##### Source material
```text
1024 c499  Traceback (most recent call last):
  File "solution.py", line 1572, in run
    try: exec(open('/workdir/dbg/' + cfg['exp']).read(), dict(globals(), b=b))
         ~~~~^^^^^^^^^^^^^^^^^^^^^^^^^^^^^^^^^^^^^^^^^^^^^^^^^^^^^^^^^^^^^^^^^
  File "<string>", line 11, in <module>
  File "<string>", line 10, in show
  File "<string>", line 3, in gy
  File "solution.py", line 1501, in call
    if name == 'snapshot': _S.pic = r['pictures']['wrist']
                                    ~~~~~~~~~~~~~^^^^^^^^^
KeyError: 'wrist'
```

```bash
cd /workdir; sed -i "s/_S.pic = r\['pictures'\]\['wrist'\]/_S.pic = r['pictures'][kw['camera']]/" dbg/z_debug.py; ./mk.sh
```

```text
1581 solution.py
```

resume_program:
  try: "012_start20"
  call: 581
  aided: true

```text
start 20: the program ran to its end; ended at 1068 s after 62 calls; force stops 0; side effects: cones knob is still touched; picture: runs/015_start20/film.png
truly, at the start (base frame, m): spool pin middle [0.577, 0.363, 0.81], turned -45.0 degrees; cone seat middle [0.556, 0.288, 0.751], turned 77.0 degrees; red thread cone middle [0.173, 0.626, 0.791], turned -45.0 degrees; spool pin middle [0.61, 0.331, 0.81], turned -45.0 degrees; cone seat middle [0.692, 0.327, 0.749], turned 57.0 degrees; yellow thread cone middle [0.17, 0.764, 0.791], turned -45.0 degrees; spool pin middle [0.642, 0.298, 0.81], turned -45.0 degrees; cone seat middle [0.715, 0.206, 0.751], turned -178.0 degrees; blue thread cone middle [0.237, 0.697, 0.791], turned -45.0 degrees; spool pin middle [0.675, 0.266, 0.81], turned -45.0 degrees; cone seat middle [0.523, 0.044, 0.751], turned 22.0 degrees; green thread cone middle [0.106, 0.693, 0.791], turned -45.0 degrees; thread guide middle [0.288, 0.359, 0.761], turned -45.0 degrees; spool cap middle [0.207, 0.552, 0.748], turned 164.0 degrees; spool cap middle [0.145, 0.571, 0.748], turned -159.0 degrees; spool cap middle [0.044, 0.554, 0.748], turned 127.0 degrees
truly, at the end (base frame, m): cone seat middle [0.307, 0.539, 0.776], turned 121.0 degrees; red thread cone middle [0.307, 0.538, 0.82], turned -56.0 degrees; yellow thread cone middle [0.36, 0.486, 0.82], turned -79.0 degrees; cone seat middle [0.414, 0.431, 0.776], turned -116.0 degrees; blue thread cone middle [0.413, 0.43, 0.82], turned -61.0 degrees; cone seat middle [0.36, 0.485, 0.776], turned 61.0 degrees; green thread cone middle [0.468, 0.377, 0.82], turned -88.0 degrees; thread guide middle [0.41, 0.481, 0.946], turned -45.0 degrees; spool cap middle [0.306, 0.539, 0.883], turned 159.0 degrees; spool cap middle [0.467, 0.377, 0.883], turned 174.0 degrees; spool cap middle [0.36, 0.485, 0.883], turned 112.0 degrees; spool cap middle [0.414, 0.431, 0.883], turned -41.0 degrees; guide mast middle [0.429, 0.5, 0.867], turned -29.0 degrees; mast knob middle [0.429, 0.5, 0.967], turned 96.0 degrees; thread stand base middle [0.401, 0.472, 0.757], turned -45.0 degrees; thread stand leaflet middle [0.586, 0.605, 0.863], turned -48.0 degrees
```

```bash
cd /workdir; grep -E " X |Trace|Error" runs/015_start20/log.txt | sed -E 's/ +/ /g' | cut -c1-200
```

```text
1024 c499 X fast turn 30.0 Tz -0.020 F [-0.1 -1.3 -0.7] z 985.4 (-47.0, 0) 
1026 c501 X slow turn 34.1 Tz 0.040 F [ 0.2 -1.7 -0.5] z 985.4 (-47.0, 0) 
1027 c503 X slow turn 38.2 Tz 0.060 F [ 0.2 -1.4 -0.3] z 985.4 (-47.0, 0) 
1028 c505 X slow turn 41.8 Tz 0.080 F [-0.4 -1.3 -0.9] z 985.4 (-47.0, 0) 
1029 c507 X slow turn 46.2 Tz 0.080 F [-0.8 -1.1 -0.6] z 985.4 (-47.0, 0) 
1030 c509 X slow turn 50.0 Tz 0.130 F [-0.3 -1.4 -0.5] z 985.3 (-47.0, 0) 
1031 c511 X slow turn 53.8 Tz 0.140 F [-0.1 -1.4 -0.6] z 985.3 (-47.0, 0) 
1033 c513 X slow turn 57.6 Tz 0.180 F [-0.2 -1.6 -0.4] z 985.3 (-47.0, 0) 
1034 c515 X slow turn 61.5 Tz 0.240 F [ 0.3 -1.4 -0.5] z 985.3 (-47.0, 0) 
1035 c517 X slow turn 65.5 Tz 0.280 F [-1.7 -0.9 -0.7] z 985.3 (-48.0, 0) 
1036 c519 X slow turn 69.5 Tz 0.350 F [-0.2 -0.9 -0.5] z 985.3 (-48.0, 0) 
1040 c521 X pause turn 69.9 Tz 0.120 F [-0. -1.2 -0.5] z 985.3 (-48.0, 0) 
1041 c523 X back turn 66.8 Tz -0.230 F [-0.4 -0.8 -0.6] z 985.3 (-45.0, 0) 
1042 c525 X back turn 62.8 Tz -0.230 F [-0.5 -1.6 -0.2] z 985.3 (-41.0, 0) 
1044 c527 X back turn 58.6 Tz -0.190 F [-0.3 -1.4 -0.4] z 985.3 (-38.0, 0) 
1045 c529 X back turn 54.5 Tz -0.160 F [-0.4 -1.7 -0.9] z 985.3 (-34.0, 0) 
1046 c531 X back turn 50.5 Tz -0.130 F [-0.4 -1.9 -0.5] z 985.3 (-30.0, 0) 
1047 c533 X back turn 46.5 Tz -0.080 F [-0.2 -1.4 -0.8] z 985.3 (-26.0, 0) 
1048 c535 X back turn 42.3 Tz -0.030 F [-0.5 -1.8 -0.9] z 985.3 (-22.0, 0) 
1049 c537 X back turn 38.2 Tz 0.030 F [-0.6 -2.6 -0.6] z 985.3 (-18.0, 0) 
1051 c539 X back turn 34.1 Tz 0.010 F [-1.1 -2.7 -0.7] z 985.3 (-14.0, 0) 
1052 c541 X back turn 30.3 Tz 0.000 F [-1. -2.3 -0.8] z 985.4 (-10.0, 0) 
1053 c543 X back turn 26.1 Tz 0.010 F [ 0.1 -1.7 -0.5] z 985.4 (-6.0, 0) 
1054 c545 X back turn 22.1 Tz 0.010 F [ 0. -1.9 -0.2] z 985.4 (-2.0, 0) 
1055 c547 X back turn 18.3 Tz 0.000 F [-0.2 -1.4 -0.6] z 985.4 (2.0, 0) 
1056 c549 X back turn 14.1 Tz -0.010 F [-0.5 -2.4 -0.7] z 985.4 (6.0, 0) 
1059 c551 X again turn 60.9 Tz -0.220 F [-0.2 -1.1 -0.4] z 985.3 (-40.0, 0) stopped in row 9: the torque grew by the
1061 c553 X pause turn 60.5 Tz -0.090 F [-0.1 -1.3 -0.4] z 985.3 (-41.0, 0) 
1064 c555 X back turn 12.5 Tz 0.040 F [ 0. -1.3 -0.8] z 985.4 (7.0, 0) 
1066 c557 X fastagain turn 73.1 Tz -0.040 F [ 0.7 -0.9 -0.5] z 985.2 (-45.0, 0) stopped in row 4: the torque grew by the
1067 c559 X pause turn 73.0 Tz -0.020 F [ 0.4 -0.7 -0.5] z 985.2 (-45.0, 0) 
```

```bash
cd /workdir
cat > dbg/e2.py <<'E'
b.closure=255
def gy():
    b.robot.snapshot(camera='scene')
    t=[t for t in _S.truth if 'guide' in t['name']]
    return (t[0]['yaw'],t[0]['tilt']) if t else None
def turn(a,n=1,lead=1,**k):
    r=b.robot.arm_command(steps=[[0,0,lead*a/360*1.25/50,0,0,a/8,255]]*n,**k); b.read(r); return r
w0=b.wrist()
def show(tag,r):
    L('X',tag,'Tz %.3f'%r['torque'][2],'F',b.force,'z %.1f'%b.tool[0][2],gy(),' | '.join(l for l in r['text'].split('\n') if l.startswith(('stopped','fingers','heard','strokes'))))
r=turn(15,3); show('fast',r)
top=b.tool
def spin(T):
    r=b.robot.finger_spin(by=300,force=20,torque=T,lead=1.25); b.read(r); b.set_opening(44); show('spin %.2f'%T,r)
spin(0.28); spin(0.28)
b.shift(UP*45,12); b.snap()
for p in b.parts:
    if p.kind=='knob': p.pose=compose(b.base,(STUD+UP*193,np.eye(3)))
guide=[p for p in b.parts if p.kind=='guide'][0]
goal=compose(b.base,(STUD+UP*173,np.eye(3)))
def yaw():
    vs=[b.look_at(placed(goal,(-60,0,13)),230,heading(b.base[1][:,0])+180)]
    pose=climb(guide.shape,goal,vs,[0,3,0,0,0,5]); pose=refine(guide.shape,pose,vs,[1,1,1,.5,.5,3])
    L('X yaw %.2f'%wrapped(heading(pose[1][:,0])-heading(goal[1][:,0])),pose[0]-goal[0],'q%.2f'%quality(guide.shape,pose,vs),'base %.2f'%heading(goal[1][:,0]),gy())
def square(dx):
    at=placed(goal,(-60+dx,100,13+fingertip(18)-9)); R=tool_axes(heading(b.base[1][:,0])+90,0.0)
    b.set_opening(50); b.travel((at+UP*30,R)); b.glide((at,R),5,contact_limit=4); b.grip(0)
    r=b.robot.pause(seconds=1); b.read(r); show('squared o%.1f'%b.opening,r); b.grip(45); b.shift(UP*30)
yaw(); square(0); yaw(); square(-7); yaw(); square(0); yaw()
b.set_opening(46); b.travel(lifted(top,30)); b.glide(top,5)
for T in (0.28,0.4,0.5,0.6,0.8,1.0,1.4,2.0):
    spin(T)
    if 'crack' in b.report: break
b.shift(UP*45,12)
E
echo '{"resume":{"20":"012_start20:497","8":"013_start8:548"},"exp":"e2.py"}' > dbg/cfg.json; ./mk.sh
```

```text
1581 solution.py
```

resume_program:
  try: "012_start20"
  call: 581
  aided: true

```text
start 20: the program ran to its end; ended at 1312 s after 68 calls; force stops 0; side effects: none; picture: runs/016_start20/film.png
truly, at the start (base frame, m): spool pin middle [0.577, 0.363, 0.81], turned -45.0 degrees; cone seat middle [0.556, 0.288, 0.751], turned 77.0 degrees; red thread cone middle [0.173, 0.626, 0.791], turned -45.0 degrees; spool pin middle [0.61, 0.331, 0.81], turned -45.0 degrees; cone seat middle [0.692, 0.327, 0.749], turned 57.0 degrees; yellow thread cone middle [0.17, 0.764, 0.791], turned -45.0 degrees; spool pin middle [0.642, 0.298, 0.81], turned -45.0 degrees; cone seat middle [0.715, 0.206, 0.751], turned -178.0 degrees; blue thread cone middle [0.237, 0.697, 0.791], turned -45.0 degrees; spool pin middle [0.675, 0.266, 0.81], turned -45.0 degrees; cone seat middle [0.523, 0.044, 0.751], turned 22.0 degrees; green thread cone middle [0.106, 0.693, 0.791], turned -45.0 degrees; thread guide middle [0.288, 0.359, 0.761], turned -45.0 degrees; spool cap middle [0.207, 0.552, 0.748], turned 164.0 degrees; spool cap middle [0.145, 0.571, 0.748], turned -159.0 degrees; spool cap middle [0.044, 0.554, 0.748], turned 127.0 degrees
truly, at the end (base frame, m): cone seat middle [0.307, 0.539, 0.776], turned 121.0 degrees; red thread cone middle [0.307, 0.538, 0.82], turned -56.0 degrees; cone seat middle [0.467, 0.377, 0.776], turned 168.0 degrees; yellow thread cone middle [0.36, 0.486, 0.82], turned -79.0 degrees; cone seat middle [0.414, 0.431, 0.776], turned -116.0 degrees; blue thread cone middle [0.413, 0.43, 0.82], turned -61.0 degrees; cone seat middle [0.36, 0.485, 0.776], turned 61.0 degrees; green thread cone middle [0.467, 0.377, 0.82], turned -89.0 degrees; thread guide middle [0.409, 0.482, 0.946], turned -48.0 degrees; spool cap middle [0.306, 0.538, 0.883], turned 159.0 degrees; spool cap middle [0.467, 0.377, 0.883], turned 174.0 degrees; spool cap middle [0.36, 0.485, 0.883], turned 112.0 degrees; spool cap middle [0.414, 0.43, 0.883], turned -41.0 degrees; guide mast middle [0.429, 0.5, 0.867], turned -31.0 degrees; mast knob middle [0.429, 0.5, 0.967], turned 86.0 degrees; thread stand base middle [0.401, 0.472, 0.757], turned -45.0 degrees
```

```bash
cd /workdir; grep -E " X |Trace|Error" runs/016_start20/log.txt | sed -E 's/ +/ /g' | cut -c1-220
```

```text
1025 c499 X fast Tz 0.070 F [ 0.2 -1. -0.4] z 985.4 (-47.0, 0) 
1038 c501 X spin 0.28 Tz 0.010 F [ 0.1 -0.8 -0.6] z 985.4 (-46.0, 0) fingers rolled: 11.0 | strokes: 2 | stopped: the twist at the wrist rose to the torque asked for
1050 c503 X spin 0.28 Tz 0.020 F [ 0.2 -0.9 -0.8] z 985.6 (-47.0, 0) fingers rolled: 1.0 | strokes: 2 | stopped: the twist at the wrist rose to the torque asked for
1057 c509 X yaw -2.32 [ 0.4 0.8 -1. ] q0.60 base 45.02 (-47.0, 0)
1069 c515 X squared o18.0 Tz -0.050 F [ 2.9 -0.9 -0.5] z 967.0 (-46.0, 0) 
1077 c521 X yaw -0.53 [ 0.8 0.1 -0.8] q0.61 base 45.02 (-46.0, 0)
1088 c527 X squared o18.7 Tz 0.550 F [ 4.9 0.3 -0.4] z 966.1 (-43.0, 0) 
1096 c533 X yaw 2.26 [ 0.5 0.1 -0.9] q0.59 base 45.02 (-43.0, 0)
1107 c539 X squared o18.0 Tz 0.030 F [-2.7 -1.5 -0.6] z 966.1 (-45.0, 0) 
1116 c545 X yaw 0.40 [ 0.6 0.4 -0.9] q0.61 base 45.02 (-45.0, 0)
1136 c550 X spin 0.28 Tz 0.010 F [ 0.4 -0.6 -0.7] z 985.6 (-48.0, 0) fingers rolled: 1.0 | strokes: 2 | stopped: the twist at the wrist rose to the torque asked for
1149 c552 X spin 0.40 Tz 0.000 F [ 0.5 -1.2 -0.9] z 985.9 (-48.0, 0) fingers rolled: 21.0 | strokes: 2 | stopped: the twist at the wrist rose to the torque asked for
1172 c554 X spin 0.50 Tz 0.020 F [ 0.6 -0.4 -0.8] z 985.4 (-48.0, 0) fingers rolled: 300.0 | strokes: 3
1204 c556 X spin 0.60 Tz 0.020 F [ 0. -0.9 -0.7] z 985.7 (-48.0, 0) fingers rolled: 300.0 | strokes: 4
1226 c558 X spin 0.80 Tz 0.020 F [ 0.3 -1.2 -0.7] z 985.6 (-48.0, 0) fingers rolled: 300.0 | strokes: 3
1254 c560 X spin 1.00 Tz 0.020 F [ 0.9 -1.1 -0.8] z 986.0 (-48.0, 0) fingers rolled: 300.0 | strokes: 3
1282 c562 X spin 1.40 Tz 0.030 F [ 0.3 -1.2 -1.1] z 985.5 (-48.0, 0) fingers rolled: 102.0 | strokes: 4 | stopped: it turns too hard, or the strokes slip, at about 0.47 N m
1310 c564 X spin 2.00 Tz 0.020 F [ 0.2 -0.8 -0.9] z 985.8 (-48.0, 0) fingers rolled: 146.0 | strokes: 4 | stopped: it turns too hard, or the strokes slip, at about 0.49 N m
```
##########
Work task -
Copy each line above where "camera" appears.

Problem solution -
cd /workdir; sed -i "s/_S.pic = r\['pictures'\]\['wrist'\]/_S.pic = r['pictures'][kw['camera']]/" dbg/z_debug.py; ./mk.sh
    b.robot.snapshot(camera='scene')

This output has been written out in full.